I was wrong about the gin. She came back and set down a bottle of Courvoisier VSOP and two snifters in front of me. I’d eat the beers, but the Courvoisier was going down on an expense report.
“Cognac seems a little out of place here,” I said.
“You mean like a cop-looking guy in a biker bar?” She poured us each two fingers.
“Touché.”
She raised her snifter. “To old friends who never show up and to new friends who do.”
“New friends usually trade names.” I raised my glass and clinked it off hers. “Mine’s Rick.”
“Sarah.” She took a drink and I did the same. Smooth, hint of vanilla, expensive. “You got a last name, Rick?”
“Cahill. You?”
“Lunsdorf. Sarah Lunsdorf.”
The police report on Lunsdorf had him as single, never married. But it was five years old. I shot a quick glance at Sarah’s ring finger. Empty.
“Trey’s mentioned a Lunsdorf he knows a couple of times. Scott. Or maybe Steve?” I took a sip of the Courvoisier and studied her over the rim of the snifter.
A quick blink, then deadpan. “Steven. My brother.”
“Trey said he shoots pool here with him sometimes.
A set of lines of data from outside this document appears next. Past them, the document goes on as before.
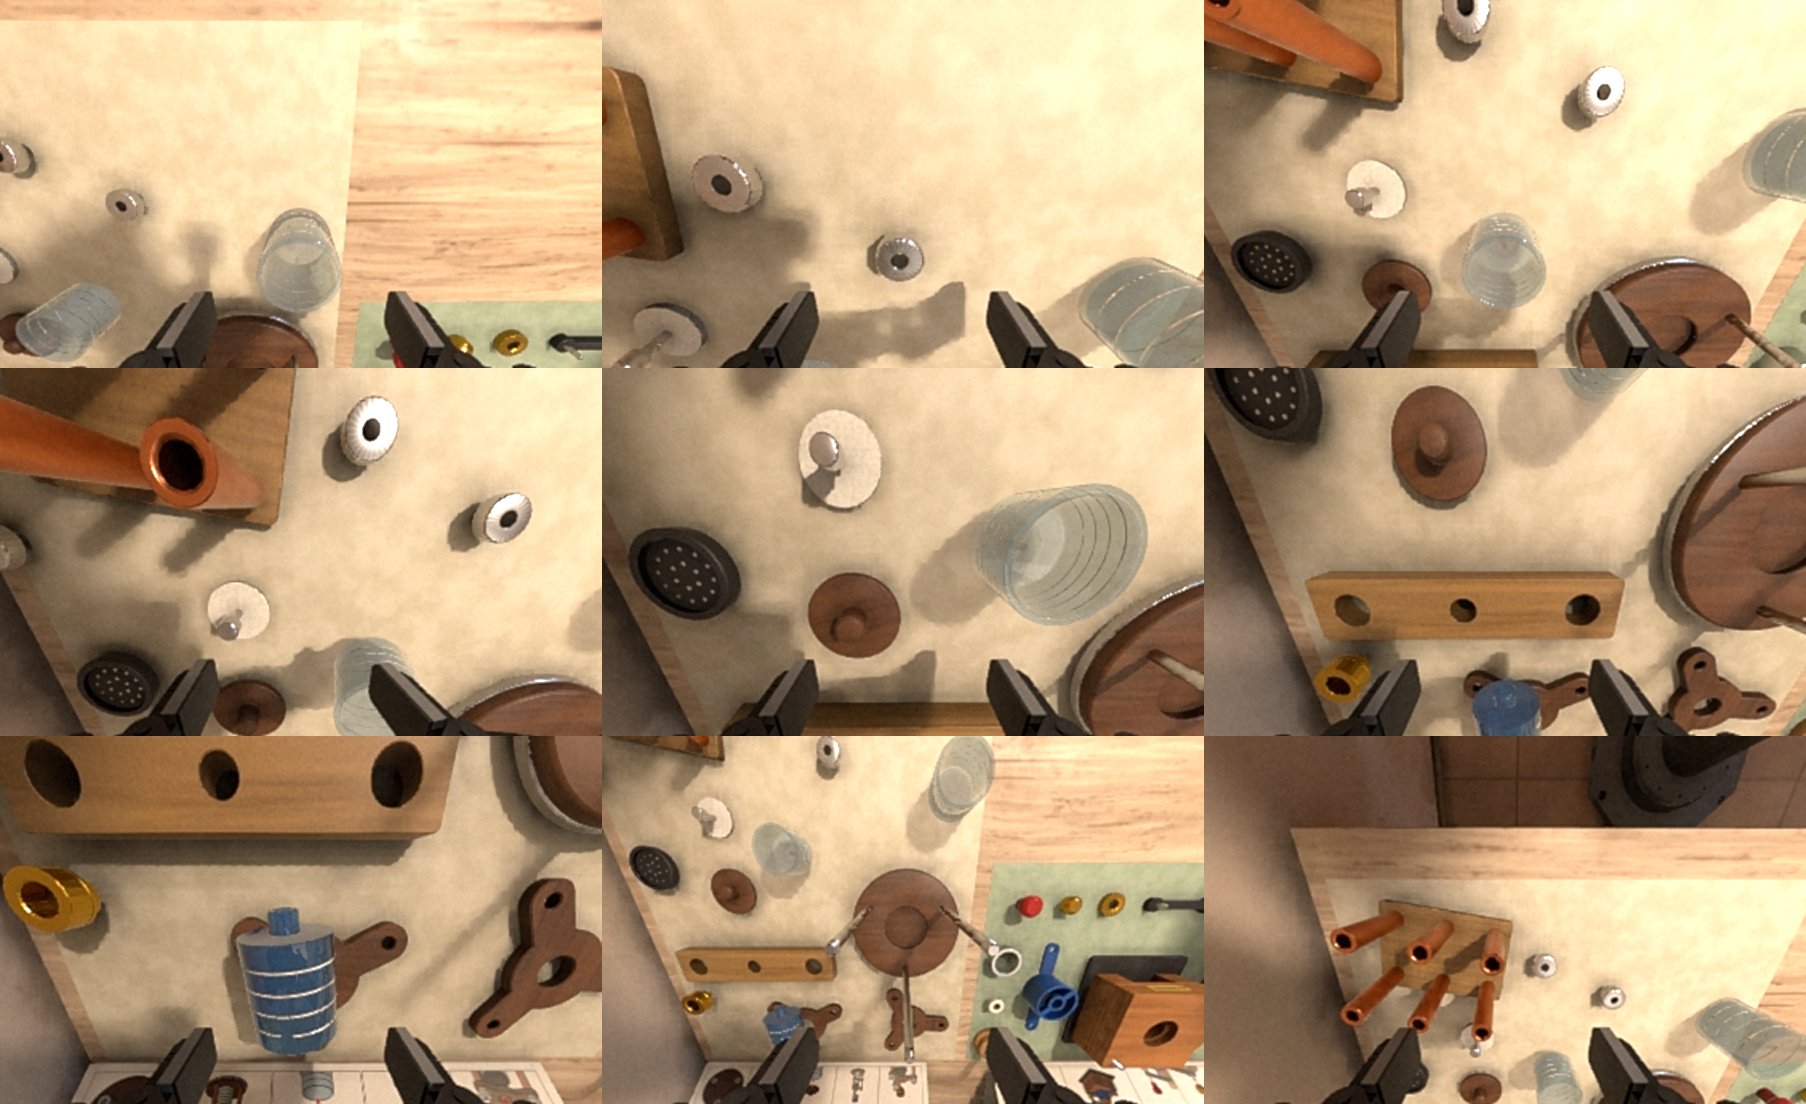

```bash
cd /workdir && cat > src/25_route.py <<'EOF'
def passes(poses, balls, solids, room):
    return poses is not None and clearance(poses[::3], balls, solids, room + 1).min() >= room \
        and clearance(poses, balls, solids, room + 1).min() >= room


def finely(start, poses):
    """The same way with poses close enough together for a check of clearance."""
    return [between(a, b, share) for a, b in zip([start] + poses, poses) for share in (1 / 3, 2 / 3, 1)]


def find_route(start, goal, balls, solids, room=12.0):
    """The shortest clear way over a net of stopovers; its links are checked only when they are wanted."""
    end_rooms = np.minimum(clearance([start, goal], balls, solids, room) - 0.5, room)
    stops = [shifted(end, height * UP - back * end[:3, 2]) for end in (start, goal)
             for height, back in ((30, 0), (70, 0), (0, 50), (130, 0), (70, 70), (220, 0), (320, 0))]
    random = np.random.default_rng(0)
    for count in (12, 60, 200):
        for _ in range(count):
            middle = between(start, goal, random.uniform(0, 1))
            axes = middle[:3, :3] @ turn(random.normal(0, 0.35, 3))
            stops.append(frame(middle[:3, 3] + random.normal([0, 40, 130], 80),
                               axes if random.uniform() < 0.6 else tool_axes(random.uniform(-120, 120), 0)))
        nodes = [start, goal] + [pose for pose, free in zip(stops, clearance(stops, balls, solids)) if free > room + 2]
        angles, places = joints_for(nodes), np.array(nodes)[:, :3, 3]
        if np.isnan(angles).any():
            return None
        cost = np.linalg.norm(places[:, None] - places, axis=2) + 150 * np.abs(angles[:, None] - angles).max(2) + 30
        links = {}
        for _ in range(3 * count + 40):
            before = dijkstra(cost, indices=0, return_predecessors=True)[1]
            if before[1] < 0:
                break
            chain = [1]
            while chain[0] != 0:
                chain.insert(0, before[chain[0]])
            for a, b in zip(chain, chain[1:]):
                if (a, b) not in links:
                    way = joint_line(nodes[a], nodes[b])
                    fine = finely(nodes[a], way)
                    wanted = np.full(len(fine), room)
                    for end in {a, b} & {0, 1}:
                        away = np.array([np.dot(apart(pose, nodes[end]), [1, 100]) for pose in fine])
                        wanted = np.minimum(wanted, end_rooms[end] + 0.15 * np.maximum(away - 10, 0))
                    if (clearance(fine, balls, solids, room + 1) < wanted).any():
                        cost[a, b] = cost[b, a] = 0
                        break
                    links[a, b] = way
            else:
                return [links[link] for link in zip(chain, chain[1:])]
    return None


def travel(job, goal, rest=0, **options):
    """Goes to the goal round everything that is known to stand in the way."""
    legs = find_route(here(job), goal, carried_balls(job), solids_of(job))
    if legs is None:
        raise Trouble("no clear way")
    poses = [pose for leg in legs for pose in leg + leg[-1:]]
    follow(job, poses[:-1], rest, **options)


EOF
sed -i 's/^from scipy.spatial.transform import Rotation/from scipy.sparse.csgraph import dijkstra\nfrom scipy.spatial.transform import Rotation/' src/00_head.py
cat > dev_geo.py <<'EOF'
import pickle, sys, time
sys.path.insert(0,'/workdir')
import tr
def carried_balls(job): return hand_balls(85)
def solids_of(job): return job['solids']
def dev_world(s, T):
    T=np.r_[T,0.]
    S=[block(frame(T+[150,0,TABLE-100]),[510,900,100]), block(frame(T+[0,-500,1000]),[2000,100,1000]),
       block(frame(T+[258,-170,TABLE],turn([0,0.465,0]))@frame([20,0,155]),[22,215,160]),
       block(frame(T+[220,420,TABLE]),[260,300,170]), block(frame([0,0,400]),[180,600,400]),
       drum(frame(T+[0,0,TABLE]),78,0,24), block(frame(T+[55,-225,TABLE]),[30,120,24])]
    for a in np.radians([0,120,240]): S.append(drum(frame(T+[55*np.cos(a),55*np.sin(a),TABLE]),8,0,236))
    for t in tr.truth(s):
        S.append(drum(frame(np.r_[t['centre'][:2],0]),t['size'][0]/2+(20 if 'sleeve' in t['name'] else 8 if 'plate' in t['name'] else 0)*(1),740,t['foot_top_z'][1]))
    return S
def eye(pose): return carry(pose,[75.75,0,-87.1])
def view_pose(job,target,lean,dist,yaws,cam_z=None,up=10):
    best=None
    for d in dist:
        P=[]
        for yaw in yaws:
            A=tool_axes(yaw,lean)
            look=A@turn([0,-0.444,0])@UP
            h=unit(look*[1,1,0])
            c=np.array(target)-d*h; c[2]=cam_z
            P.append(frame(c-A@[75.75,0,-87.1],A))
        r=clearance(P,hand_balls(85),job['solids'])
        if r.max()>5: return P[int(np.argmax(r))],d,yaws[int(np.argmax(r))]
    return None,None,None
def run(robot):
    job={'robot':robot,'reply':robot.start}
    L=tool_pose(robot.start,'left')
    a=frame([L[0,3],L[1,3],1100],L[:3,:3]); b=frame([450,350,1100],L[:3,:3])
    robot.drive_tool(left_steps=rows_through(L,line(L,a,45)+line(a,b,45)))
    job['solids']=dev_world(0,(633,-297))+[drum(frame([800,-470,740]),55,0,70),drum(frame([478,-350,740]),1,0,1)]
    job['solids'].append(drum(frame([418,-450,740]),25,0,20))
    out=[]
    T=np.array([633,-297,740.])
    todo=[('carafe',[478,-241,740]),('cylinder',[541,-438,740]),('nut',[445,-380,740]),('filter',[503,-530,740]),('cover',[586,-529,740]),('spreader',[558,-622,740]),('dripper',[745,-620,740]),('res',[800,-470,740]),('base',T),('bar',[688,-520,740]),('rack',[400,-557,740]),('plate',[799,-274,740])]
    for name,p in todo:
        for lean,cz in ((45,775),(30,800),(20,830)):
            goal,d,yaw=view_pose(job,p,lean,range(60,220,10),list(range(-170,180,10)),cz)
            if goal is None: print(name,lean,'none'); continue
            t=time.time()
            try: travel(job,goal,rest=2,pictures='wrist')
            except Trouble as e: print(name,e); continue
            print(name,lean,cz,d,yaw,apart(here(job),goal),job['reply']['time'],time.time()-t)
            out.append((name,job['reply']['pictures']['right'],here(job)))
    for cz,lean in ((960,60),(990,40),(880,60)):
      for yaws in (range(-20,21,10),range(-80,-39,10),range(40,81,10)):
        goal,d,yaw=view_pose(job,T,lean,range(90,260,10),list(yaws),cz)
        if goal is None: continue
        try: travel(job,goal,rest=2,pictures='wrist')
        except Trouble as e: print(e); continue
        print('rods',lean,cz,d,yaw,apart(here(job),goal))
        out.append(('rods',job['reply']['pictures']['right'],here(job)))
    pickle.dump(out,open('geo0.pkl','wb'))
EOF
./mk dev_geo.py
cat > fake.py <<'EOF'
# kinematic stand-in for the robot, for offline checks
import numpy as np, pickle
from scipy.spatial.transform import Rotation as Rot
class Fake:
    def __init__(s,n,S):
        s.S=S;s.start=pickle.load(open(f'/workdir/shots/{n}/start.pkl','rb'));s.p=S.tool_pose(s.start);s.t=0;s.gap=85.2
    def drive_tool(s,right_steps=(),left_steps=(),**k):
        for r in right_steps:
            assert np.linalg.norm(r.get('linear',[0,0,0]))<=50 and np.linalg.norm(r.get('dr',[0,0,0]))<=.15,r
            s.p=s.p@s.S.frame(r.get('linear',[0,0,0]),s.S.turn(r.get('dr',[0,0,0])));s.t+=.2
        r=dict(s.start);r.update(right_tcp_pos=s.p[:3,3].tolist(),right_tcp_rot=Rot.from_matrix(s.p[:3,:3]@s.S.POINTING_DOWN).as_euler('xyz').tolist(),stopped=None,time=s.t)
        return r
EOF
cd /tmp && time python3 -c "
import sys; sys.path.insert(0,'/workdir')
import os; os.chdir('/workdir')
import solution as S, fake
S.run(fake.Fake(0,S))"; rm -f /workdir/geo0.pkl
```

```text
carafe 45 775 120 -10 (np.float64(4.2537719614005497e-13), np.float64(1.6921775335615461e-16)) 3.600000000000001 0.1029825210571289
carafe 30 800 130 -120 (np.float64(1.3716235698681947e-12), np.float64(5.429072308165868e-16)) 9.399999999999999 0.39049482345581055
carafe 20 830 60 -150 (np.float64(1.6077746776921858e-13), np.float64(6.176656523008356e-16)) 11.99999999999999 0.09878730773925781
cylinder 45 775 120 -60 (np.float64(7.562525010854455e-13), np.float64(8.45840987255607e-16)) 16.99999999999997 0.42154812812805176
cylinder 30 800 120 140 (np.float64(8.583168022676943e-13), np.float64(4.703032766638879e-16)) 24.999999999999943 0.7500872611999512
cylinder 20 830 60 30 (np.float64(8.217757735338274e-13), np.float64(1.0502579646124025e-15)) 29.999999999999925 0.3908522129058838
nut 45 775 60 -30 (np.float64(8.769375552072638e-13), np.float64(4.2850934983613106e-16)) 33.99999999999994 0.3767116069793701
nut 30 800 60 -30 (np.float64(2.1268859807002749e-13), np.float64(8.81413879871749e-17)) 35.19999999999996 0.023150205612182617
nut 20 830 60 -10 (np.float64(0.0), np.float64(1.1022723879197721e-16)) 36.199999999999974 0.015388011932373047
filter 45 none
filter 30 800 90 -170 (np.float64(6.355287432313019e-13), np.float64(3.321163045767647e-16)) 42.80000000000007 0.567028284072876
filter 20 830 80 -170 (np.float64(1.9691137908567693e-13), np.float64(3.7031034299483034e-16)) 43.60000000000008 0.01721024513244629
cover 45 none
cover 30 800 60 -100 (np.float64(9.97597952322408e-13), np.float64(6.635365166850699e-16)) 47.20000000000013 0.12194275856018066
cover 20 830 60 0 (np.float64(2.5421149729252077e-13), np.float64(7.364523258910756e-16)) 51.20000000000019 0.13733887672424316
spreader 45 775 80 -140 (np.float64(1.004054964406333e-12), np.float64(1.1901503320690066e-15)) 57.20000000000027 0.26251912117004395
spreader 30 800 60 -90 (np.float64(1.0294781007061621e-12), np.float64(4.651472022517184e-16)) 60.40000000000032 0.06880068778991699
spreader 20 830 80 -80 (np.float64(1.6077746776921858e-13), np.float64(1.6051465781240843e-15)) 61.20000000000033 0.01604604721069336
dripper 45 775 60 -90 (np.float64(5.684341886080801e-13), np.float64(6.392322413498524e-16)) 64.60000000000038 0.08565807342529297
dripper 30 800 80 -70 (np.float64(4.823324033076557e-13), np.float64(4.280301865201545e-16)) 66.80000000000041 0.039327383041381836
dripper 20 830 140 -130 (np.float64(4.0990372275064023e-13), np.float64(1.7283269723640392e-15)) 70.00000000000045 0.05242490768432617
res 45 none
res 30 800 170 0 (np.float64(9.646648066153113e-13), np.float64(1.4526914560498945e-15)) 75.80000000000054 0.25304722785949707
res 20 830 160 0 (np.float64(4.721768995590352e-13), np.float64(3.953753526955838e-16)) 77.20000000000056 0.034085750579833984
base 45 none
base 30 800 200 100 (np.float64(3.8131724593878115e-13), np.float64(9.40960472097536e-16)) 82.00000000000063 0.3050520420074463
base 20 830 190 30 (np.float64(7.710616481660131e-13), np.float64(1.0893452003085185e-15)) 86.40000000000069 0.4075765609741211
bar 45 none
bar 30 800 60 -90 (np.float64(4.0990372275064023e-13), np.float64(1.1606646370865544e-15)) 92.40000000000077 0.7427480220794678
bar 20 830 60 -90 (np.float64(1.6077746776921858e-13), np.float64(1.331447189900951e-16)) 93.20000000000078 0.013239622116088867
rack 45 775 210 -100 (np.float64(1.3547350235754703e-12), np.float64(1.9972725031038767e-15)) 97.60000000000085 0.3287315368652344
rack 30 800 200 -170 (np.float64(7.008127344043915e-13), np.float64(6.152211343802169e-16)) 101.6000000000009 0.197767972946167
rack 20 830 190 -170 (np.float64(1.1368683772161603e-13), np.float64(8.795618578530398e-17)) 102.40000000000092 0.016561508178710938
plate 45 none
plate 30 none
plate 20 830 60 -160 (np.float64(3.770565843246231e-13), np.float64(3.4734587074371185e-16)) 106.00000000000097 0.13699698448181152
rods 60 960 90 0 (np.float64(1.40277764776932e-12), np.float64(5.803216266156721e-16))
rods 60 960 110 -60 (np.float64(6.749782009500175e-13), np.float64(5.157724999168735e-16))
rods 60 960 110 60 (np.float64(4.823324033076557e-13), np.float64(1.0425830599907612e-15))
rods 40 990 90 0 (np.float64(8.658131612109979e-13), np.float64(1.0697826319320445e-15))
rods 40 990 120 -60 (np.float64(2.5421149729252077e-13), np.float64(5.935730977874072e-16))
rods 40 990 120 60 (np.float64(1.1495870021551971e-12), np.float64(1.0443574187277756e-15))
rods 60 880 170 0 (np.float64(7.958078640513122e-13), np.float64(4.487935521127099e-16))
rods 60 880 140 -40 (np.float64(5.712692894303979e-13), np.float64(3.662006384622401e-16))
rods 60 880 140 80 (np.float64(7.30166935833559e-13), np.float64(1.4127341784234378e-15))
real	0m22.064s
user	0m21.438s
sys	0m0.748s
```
In fact, he said they got pretty drunk together here last Monday night.”
Sarah’s eyes looked down to the left, and she hesitated just a fraction before she spoke.
“Oh? I don’t remember seeing them together.” She set her snifter down and studied me. A crooked smile split her lips.
She was lying. The body language, the hesitation. It was enough. Fellows and Steven Lunsdorf had been together in The Chalked Cue last Monday night. I’d gotten what I’d come for. Time to leave with the lead.
“Thanks for the drink, hon.” She picked up the bottle of Courvoisier. “Hey, I take a sm
oke break in a couple minutes. Care to walk me outside?”
I’d gotten what I’d needed tonight, but I might need Sarah down the line. “Sure.”
I left the rest of the Courvoisier in the glass. Two beers and an ounce of cognac in less than an hour. I’d blow over the legal limit if I got stopped. No need to push my luck.
I watched Sarah make her rounds and chat casually with the leather-clad men. I caught more eyes in the mirror. These belonged to a massive head full of black hair and beard. It sat atop shoulders that would have fit right in among the Sierra Nevadas. A scar slashed across his eyebrow. These eyes didn’t challenge, but looked away when I held their gaze.
Two minutes later, I escorted Sarah out the front door. She’d put on a leather coat collared with fake fur and lit up a cigarette.
“Can you walk me around the back, hon? The owner doesn’t like us smoking out front.”
Something flipped over in my gut. The ancestral echo of fight or flight that was built into our DNA back when we were both hunter and prey. The world went modern, but the DNA stuck around to warn us that life was still dangerous.
“I really have to—”
The click of a double-action revolver behind my head silenced me and the rest of my world.
My mouth went dry and my underarms wet. Time stopped and the metallic click of death reverberated throughout my body.
Two years ago the man in my nightmares had pointed a gun at me, and I’d killed him to survive.
Two pairs of hands grabbed my arms from behind and pushed me forward before I had a chance to reach for the Ruger .357 in my pocket. Sarah led me and my invisible escorts into an alley behind The Chalked Cue. The only light came from a low crescent moon and the cherry of Sarah’s cigarette. The hands shoved me up against a dumpster and patted me down. A hand ripped the gun from my jacket pocket and another one grabbed my wallet from my pants.
“You always come armed to meet a friend in a bar?” Sarah asked.
“In a bar like this.” I should have brought ten of me in full riot gear.
“At least you told the truth about your name.” The sound of exhaled smoke. “Rick Cahill, private investigator.”